An Introduction to Engaging Community
2021-08-11 • Liz Kramer
Spring 2021 online seminar taught by Liz Kramer, associate director of the Office for Socially Engaged Practice
In spring 2021, 11 students spent half the semester exploring the skills, techniques, and tactics of community engagement, starting with the most fundamental unit of engagement: a relationship. During the seven-week class Engaging Community: Understanding the Basics, the students built relationships with each other, practiced concepts of engagement and collaboration through workshops, and developed roadmaps to follow into their next steps in their own work after the class.
The course, taught by Liz Kramer, the associate director of the Office for Socially Engaged Practice, builds on the workshops the office has offered for many years to students enrolled in studios and seminars, as well as to student organizations and community partners. Throughout the class, students were given opportunities to interact with each other, and put themselves in scenarios where they would have to think through how to engage with each other and with complex topics.
The student enrollment included undergraduates and graduates from their first year to their final year. While most students were enrolled in the Sam Fox School, a handful of students from engineering, public health, and social sciences disciplines also joined the class.
“The diverse identities, ages, disciplinary backgrounds, and experiences of the cohort brought richness to our class discussion and to the workshop activities,” said Kramer. “I particularly enjoyed seeing the students learn from each other. While everyone in the class was interested in some kind of creative practice, it was clear from the first day that everyone had something to learn from everyone else.”
In order to support this learning from and with each other, one assignment of the course was to complete one-on-one conversations with other students. Topics covered in class served as initial conversation prompts, but each student pair had latitude to explore topics relevant to them. Following each conversation, students reflected on their conversations through writing, drawing, or sketching.
“Looking at the students’ reflections, it was clear that the conversations showed not only how important it is to build personal relationships, but also how much we can learn about ourselves through other people,” Kramer said. “I wanted us to reflect on how, when we engage with communities—those we are part of, and those we are newly entering—we have as much to gain as the community does.”
Workshops during the class included power analysis, partnership development, and interdisciplinary translation. The course meetings occurred entirely online due to the COVID-19 pandemic, with most workshops involving small group work and visual documentation, utilizing tools like Miro and Google Docs.

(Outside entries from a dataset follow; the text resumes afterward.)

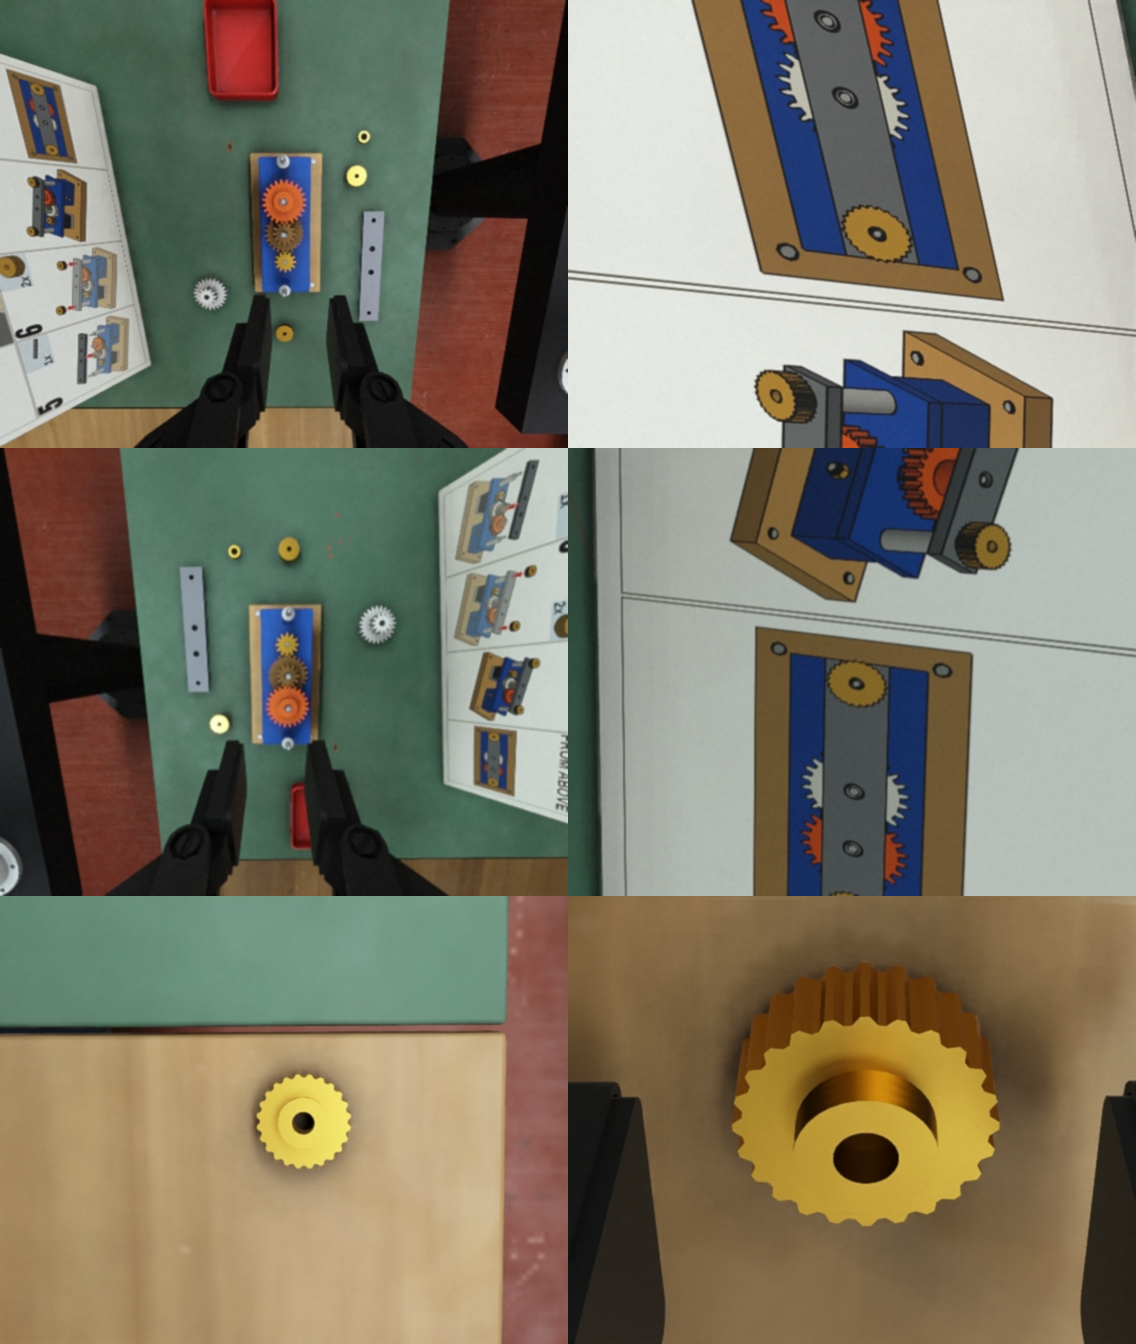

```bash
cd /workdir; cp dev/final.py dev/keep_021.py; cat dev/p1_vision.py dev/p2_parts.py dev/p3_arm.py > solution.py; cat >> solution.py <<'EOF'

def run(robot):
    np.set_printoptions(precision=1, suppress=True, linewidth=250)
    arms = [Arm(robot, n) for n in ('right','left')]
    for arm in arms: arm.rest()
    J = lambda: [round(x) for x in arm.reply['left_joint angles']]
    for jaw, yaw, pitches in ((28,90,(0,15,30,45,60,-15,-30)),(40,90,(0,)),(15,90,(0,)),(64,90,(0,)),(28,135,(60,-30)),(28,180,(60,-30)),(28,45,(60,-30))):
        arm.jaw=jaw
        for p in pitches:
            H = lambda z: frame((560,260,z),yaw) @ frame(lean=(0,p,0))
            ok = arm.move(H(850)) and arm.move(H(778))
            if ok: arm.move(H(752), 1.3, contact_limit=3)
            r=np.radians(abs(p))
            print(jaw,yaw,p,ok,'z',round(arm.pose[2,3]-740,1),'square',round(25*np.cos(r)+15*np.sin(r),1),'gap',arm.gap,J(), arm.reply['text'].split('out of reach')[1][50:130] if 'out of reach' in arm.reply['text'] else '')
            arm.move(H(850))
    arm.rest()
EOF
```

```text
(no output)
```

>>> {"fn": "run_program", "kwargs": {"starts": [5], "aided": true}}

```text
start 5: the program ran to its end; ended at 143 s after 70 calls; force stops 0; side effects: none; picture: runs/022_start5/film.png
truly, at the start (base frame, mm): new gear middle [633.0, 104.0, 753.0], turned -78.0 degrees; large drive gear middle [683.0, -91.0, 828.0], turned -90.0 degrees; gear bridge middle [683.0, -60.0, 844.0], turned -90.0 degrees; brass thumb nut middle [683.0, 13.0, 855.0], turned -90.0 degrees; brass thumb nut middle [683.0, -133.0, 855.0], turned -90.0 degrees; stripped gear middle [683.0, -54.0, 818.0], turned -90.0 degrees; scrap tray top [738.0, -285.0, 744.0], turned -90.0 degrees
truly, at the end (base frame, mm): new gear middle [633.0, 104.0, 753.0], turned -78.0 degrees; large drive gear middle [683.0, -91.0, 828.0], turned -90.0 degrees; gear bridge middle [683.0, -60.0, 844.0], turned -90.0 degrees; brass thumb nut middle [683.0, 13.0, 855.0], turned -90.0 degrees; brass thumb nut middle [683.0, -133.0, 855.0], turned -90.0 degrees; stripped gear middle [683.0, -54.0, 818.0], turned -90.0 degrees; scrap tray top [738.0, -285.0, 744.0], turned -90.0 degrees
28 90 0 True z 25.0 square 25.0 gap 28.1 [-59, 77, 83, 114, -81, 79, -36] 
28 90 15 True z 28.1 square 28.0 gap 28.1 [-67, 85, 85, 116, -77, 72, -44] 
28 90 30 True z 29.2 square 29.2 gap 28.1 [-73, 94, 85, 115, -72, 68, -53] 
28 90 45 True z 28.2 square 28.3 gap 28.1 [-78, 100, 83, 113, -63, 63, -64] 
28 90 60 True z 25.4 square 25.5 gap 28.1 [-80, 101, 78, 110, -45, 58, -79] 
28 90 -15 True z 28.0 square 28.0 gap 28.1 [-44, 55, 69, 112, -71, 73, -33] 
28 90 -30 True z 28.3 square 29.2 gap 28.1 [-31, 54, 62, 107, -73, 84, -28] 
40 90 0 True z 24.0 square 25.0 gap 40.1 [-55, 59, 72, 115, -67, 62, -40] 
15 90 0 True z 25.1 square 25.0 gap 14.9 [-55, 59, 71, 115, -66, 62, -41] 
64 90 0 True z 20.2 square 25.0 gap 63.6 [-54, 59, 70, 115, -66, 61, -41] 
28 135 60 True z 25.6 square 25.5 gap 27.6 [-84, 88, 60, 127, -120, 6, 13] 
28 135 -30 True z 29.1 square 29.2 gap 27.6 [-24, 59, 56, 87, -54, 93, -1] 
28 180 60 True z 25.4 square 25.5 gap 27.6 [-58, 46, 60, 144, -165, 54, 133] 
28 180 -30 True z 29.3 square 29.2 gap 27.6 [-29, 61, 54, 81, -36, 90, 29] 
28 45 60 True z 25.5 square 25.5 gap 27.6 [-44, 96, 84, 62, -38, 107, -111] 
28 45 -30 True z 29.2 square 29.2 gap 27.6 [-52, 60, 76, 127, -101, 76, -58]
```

To support students’ in their next steps, the final project for class was an open-ended prompt guiding students to create something that helped them demonstrate how they would pursue community-engaged or pro-social work going forward. Students manifested their reflections in a variety of different formats, from creating to-do lists for the next six months to a vision for their first post-graduation effort.
“While Engaging Community was a quick introduction to the concepts needed for successful engagement, I hope that it gave students a taste of what investing in engaged practice might look like in their future,” Kramer said. “As they go forward in their careers, education, and practice, these skills will prove valuable in so many situations.”